PetaPixel: “Why Samsung should have Stuck it Out in Photography”

The buzz and hype were mainly down to the NX1, an APS-C mirrorless that was set to lead the charge for Samsung, but in truth the momentum had been building for a while, with a succession of innovative and impressive cameras that weren’t afraid to pioneer new technology. With a future looking so bright, it seems such a shame that, as we all know, Samsung stepped back from the photo industry and the fairytale came to an abrupt end. Here’s why I think Samsung could have (and should have) stuck it out in the photography game.

Let’s start with that flagship camera, the NX1. Now, despite this camera being launched a decade ago, the specs list would still put some of today’s cameras to shame. Built around that 28.2-megapixel APS-C sensor, the NX1 achieved a very clever trick of marrying together features that appealed to a great number of photographers. Landscapers were reassured by that resolution, enabling large prints, while sports and wildlife photographers could take advantage of a Hybrid AF system that made use of 205 Phase Detection points and a 15 frames per second burst rate.

Matty Graham

An interesting question to consider: what would the camera market have looked like today if Samsung had continued and expanded this NX-camera line? The answer I think depends on what the main differentiator for a successful camera company is.

23 December 2024

Adobe Blog: “Removing window reflections in Adobe Camera Raw”

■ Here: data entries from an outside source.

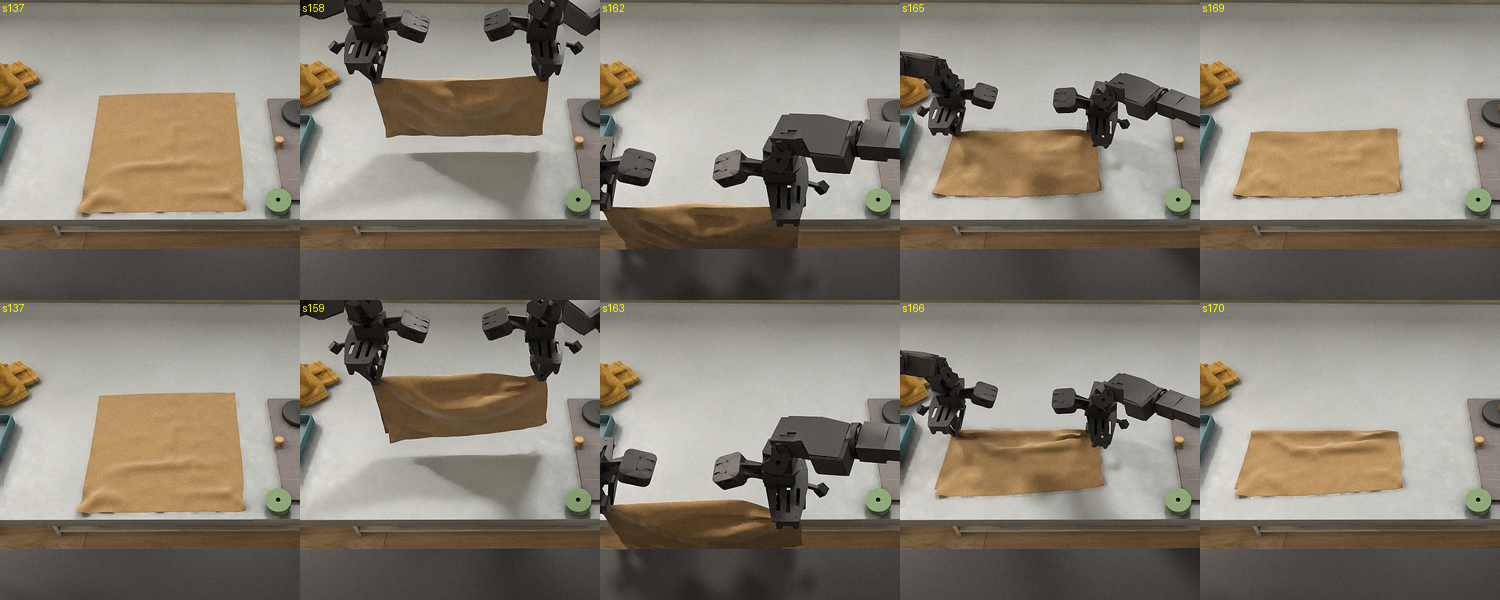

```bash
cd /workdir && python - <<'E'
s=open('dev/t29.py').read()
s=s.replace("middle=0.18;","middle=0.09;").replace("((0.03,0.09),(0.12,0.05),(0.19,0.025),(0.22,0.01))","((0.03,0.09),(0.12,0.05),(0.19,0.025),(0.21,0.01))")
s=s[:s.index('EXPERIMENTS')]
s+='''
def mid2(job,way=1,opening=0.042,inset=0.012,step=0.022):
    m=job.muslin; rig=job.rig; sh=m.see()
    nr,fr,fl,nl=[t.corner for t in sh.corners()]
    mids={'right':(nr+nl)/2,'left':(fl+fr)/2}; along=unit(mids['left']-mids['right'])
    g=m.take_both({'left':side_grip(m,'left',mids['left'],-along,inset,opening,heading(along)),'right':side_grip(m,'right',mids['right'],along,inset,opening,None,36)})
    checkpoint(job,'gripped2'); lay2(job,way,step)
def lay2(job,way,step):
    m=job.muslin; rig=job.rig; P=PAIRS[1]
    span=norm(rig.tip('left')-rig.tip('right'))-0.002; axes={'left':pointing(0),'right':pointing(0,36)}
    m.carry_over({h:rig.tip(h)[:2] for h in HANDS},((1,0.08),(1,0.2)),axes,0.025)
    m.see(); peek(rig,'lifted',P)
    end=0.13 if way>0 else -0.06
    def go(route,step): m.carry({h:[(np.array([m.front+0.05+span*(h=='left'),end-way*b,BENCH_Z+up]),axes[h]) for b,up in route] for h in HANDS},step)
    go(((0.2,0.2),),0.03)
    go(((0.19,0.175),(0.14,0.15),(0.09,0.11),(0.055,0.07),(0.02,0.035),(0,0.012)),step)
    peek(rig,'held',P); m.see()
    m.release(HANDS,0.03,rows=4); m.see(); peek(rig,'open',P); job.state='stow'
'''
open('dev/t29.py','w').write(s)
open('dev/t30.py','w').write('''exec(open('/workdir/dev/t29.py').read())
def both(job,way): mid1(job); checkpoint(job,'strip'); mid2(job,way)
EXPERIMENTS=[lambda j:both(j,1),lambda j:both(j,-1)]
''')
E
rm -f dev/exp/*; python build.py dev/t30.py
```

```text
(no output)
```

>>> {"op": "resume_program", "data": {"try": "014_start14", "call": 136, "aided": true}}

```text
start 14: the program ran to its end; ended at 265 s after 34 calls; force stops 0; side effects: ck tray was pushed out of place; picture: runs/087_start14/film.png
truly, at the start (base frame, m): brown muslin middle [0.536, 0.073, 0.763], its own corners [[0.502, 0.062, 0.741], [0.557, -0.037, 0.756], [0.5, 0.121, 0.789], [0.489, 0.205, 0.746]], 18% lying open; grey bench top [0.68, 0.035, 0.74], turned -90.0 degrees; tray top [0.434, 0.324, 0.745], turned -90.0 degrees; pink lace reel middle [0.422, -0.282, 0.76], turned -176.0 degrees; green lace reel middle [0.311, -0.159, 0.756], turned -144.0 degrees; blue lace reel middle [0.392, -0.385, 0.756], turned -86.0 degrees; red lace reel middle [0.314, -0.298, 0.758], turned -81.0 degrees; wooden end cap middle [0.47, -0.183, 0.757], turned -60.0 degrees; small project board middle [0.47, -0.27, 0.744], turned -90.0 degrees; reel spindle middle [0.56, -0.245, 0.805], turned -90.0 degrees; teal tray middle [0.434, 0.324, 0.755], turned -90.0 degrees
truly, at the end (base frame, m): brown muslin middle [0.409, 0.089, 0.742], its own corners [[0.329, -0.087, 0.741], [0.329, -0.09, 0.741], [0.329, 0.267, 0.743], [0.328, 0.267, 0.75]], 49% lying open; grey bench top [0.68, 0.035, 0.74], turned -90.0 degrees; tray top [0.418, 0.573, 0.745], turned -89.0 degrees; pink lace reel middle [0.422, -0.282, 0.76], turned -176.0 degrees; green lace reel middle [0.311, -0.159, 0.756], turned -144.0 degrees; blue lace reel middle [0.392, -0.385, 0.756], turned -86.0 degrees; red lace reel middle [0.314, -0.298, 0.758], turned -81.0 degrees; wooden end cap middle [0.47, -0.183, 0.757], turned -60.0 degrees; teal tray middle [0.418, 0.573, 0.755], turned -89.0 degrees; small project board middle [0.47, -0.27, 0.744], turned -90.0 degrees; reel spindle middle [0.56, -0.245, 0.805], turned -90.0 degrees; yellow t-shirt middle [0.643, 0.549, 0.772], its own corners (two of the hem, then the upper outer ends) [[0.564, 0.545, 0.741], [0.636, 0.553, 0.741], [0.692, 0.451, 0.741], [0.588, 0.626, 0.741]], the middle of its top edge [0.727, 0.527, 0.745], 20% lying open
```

In this blog we describe Reflection Removal, a new technology that can eliminate reflections from photographs taken through windows with a single click. Our technology is powered by AI, but it’s not generative AI. This first iteration of the tech is designed to address only one kind of reflection — from plate glass windows that cover most or all of your field of view. It’s not designed to remove reflections from windows that are small or far away, or where the window frame is within the field of view, or reflections from objects like wine glasses, car bodies, or clouds reflected in a lake. We might address some of these applications in later updates. Our goal is to help you turn a photo you might otherwise delete into one that is good enough to share. Reflection Removal is available now in Camera Raw as a Technology Preview, to get feedback from the community, and will be coming soon to Lightroom.


That said, removing window reflections is a hard problem, and this is our first stab at it, so there are inevitably some rough edges. For example, we don’t currently do well on cityscapes at night. In fact, removing reflections is what mathematicians call an ill-posed problem, meaning that for a given photograph it’s not possible to decide with certainty which objects are in the original scene versus the reflected scene. One polluted photo could have many plausible separations. The key is training our model to understand scenes that are likely to exist in the real world. We’re constantly improving the model, so stay tuned!

Marc Levoy, Eric Kee & Adam Pikielny

Here’s a genuinely positive use of AI – machine learning to be more exact. Though the results are impressive, the use case seems fairly limited for me. There are multiple methods to minimize reflections at capture time, as this blog post admits, and in many cases reflections can be put to great creative use. The only situation where I would always apply this tool are images taken through airplane windows. Nevertheless, it’s good to see Adobe investing in these sort of niche applications of AI – maybe someday they will get around to flare removal as well.